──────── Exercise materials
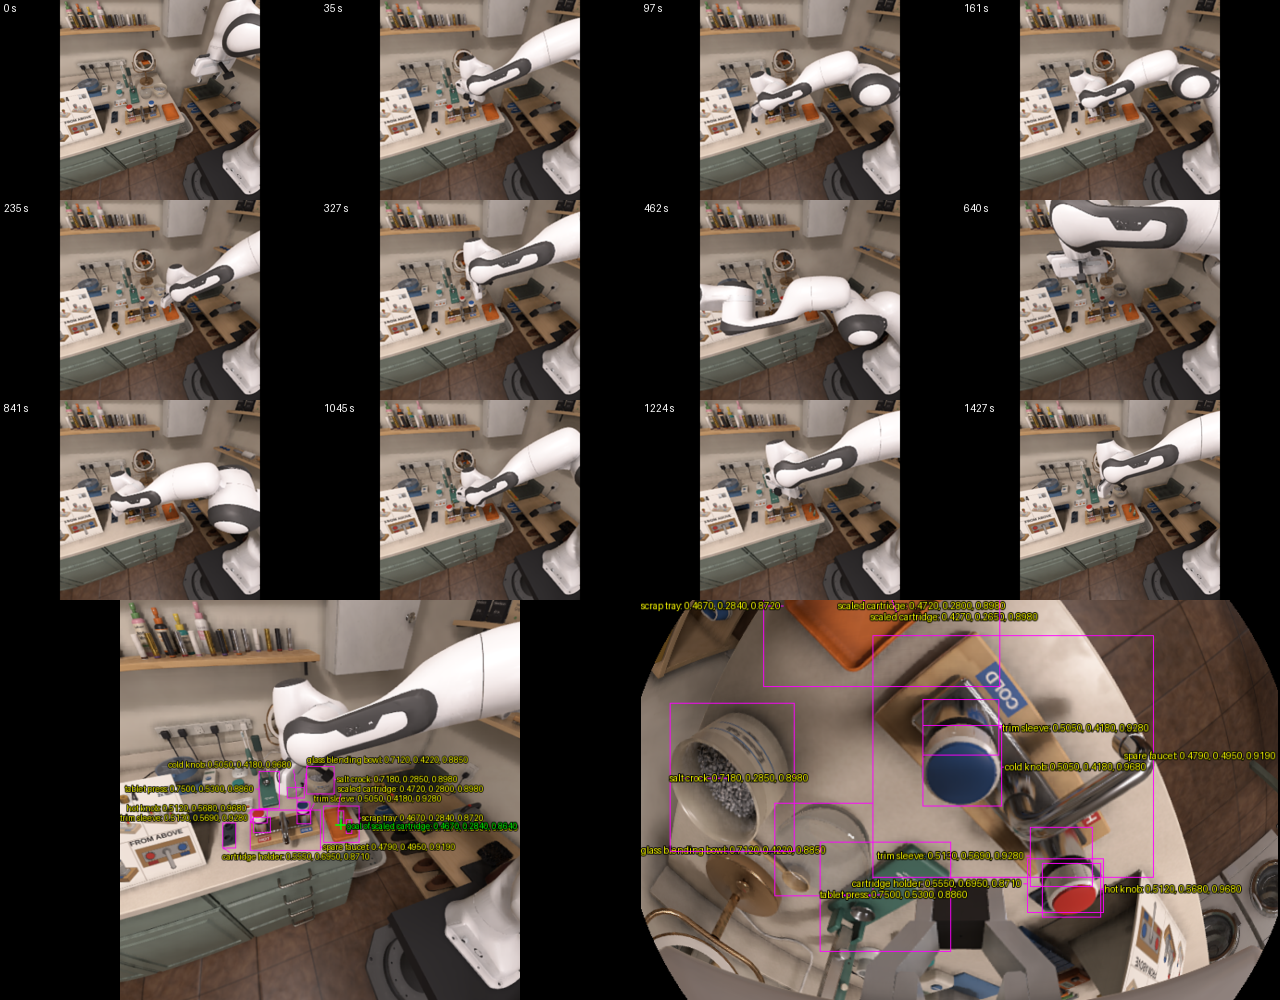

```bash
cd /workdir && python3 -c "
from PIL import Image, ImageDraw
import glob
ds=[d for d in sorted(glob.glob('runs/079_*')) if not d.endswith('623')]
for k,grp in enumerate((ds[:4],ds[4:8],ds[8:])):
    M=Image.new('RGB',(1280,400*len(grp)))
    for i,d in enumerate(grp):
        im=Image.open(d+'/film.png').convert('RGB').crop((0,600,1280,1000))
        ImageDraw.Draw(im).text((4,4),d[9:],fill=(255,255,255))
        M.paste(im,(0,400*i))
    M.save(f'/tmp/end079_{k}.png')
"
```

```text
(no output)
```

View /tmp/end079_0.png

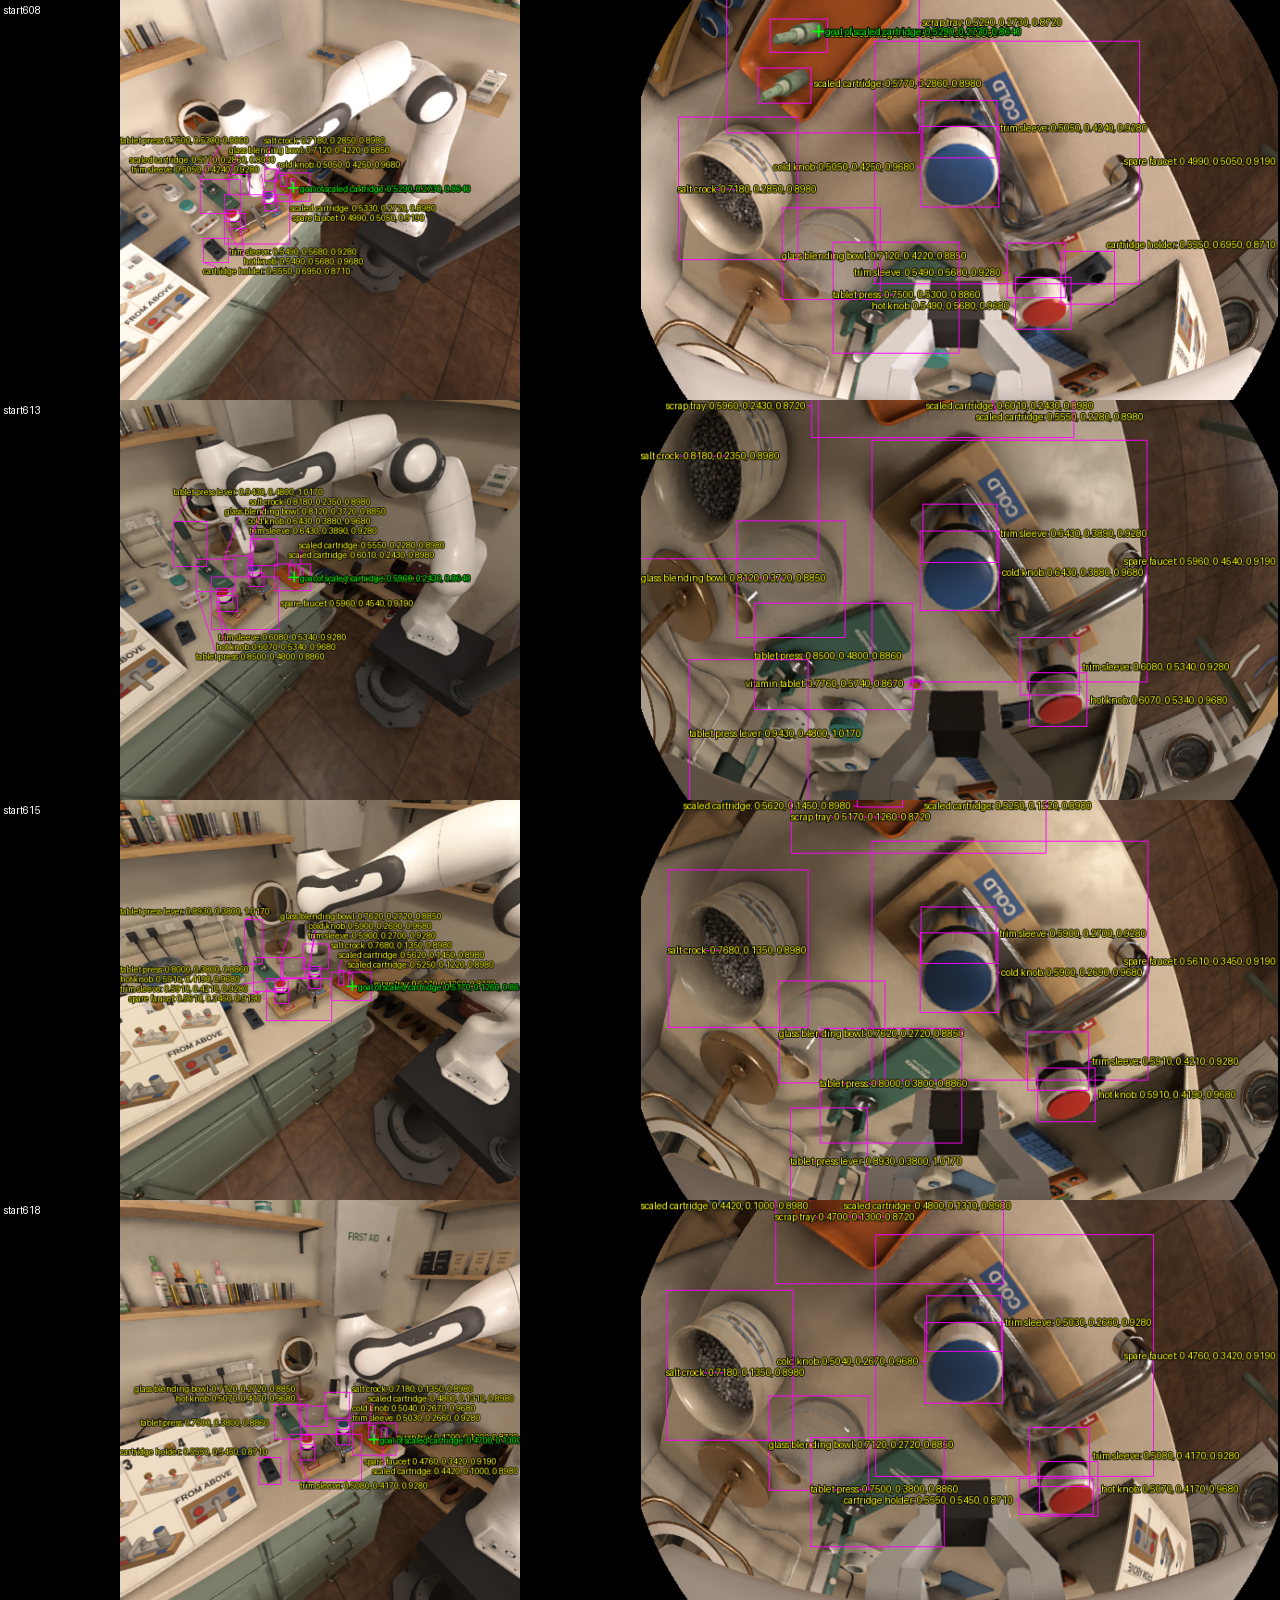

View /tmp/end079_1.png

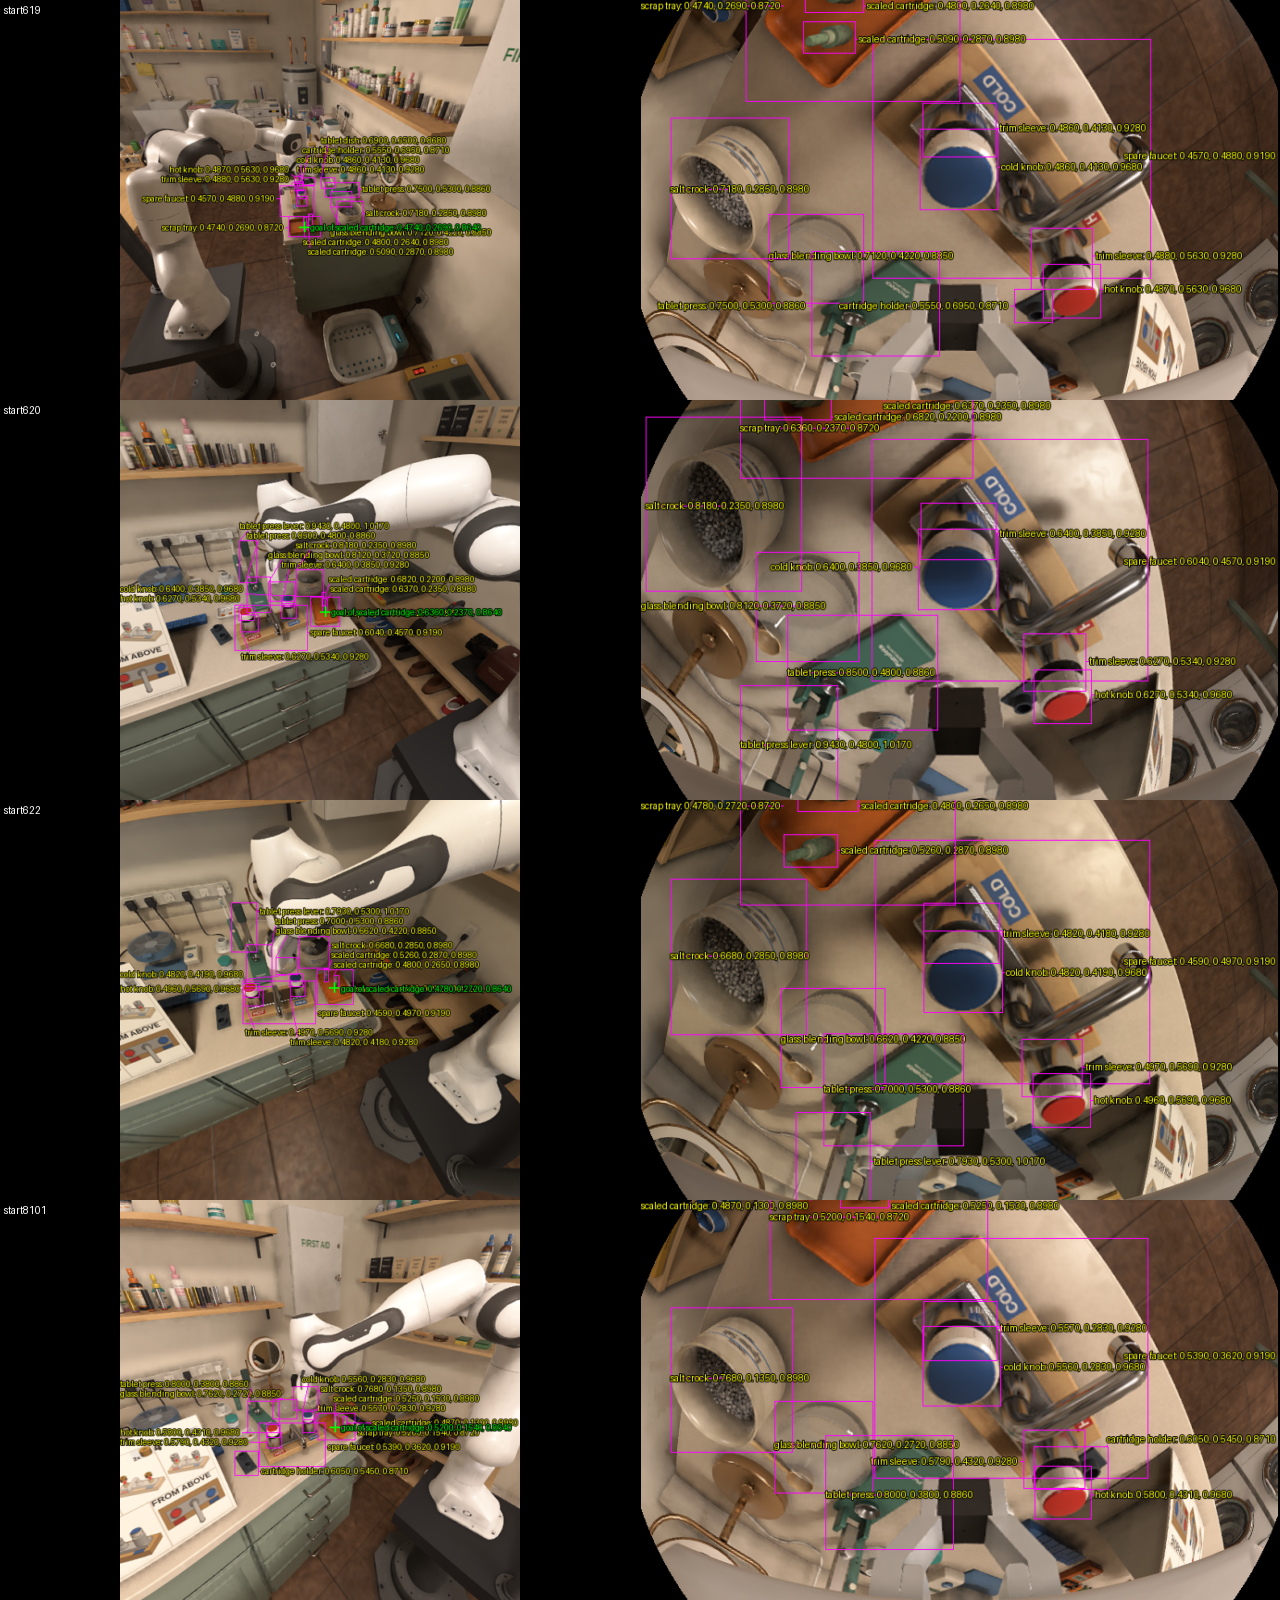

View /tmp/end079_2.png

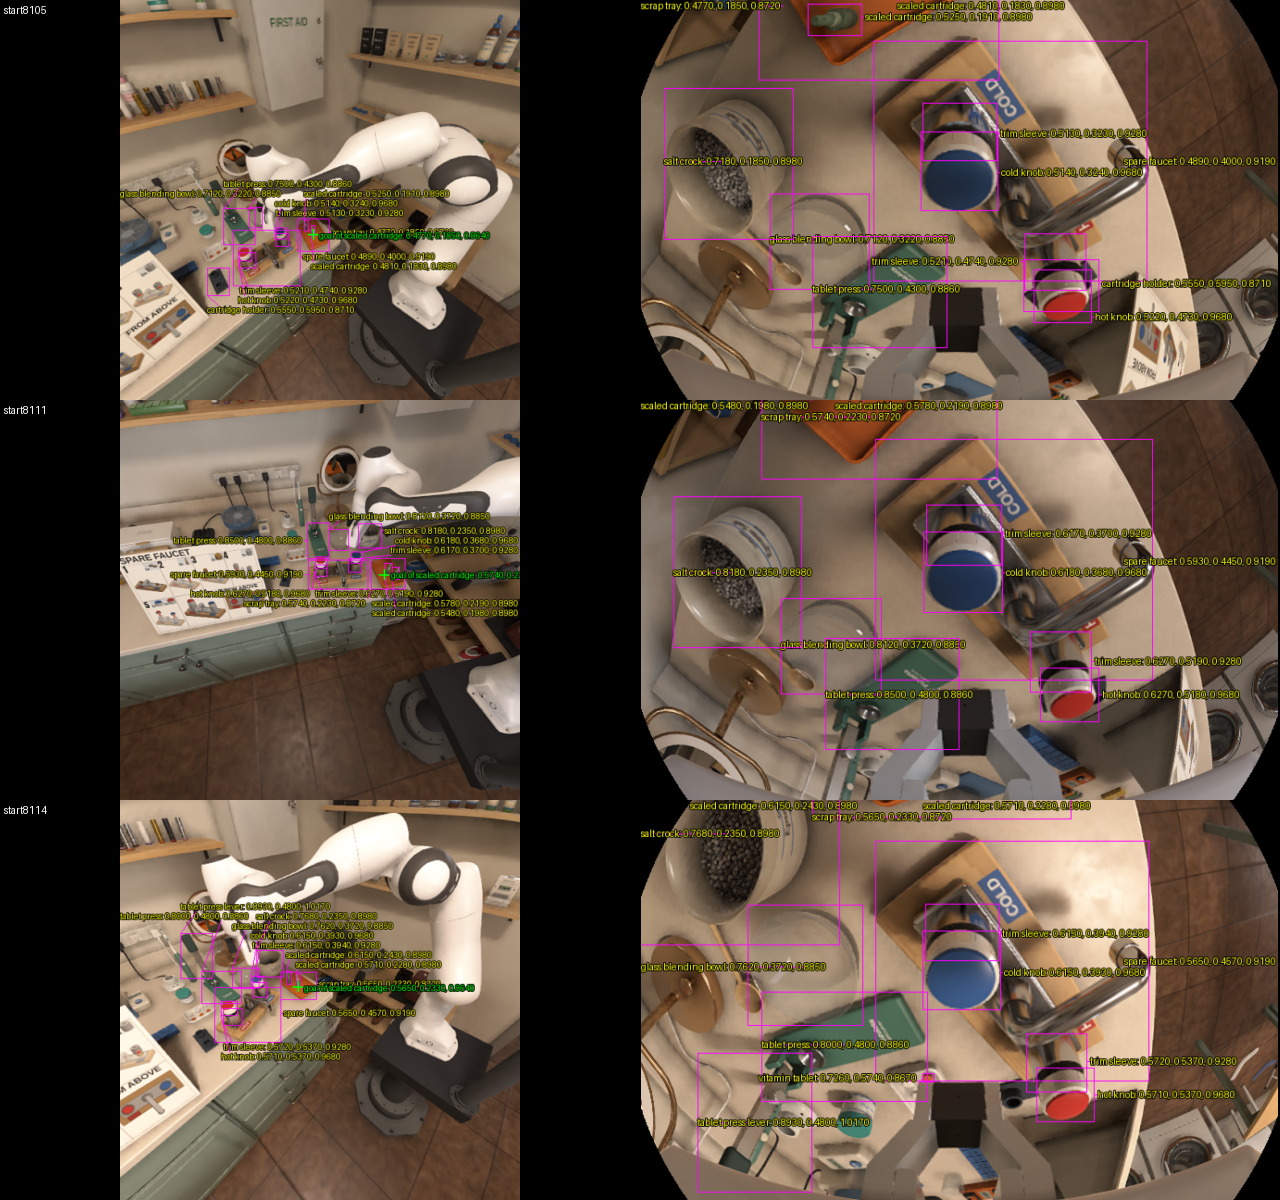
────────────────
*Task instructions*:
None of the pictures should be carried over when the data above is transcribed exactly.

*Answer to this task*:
```bash
cd /workdir && python3 -c "
from PIL import Image, ImageDraw
import glob
ds=[d for d in sorted(glob.glob('runs/079_*')) if not d.endswith('623')]
for k,grp in enumerate((ds[:4],ds[4:8],ds[8:])):
    M=Image.new('RGB',(1280,400*len(grp)))
    for i,d in enumerate(grp):
        im=Image.open(d+'/film.png').convert('RGB').crop((0,600,1280,1000))
        ImageDraw.Draw(im).text((4,4),d[9:],fill=(255,255,255))
        M.paste(im,(0,400*i))
    M.save(f'/tmp/end079_{k}.png')
"
```

```text
(no output)
```

View /tmp/end079_0.png


View /tmp/end079_1.png


View /tmp/end079_2.png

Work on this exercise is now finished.